«Поэт не за страх, а за совесть примыкает к стану империализма, становясь его верным, проникновенным певцом. Агрессивный дворянин, презирающий даже буржуазную демократию, он устремляется к империализму как некоему новому рыцарству, ордену сильных личностей, завоевателей. Он отталкивается от расхлябанности русской интеллигенции, не всегда знающей, что ей нужно.
Всё его творчество отмечено страстью к путешествиям, к экзотике, открытиям, к морским путям, ведущим в неизведанные страны. В обстановке подготовки империалистической бойни и нарастания рабочего движения его творчество естественно устремляется в русло экзотики, окрашенной империалистическими тенденциями».
Нельзя не признать, что какая-то мелкая правда,
Забудем на время империализм и подойдем к теме с другого конца. Возьмем не мелкого Бескина, а великого Мандельштама, ученика Гумилева в школе акмеизма. Из статьи 1922 года «О природе слова»:
«В отличие от старой гражданской поэзии, новая русская поэзия должна воспитывать не только граждан, но и "мужа". Идеал совершенной мужественности подготовлен стилем и практическими требованиями нашей эпохи. Всё стало тяжелее и громаднее, потому и человек должен стать тверже, так как человек должен быть тверже всего на земле и относиться к ней, как алмаз к стеклу. Гиератический, то есть священный, характер поэзии обусловлен убежденностью, что человек тверже всего остального в мире».

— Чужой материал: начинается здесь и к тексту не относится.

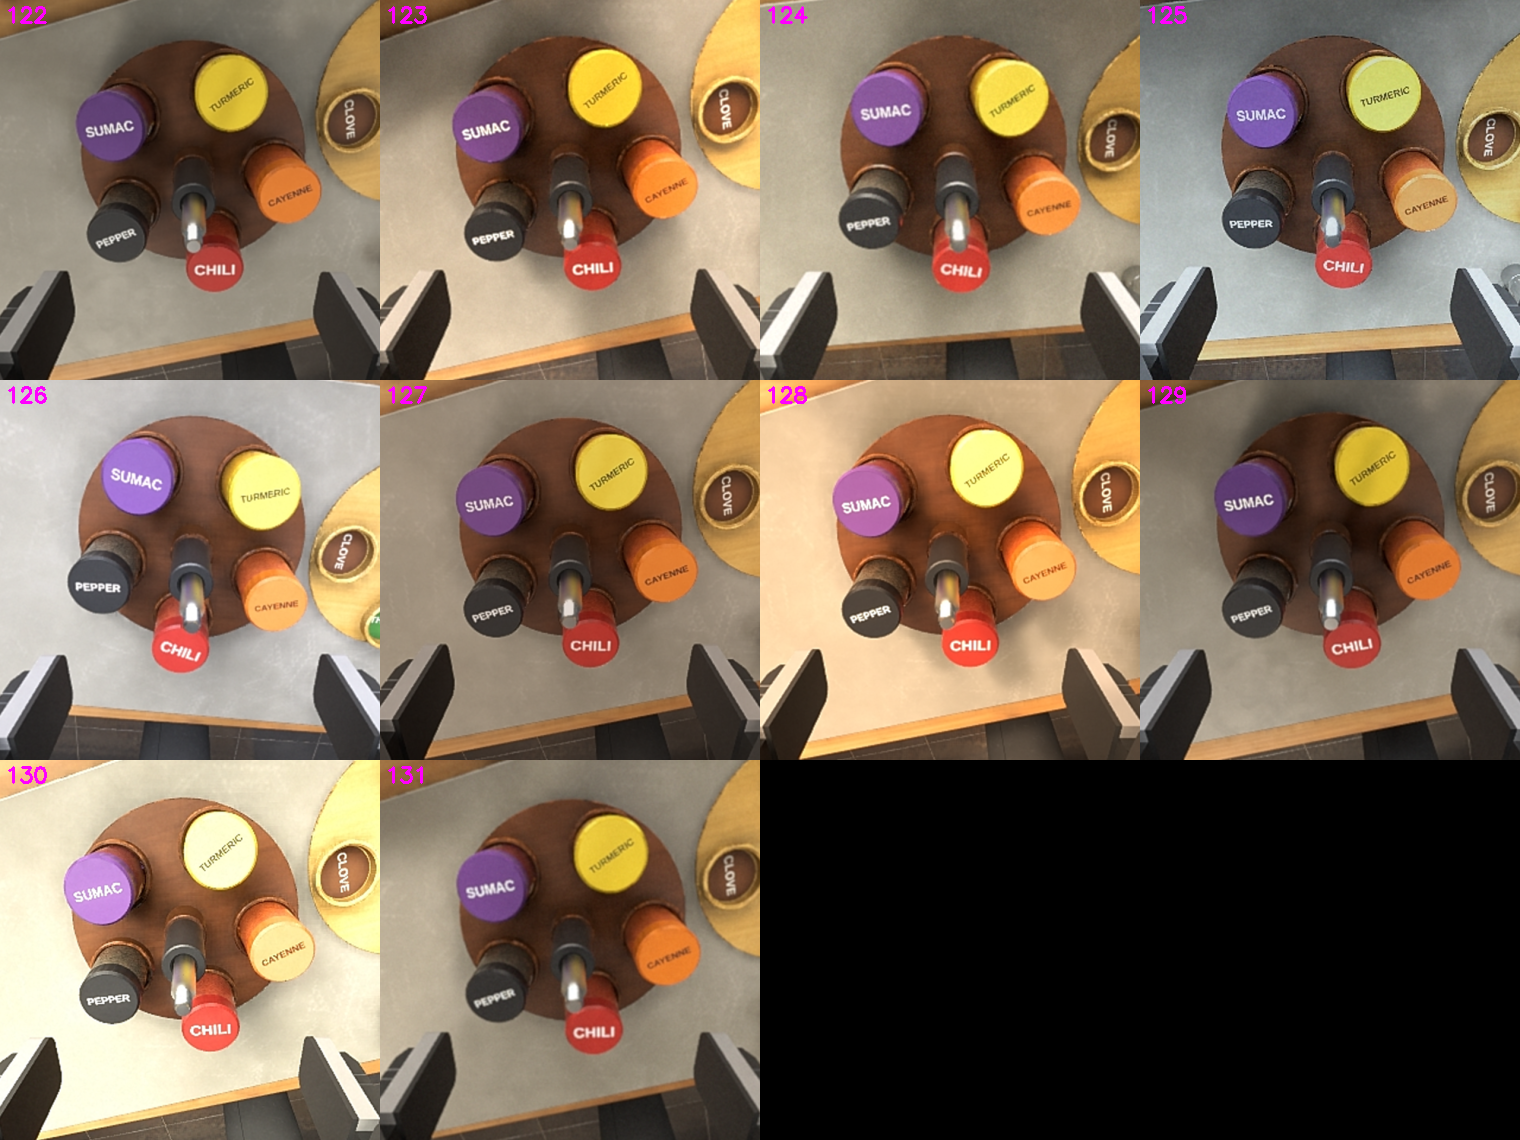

А не тот же ли это «орден сильных личностей»? Не разрыв ли с расхлябанностью русского интеллигента, ход в сторону активного Запада? Вообще акмеизм открыто ориентировался на Запад, причем, в отличие от предшествующих символистов, не на германский, а на романский Запад: на четкую линейность Франции, а не на мистические немецкие туманы, на классицизм, а не на романтизм. В.М. Жирмунский, написавший этапную статью «Преодолевшие символизм», считал, что эволюция внутри акмеизма характеризуется как раз движением в сторону классицизма, и эта эволюция особенно видна у Мандельштама. Так сказать, архитектура вместо лирики. И не о том же пишет Мандельштам в другой своей статье того же 22-го года «Барсучья нора» (о Блоке):
«Домашнее и европейское — два полюса <…> всей русской культуры последних десятилетий. Начиная с Аполлона Григорьева, наметилась глубокая духовная трещина в русском обществе. Отлучение от великих европейских интересов, отпадение от единства европейской культуры, отторгнутость от великого лона, воспринимаемая почти как ересь, была уже совершившимся фактом».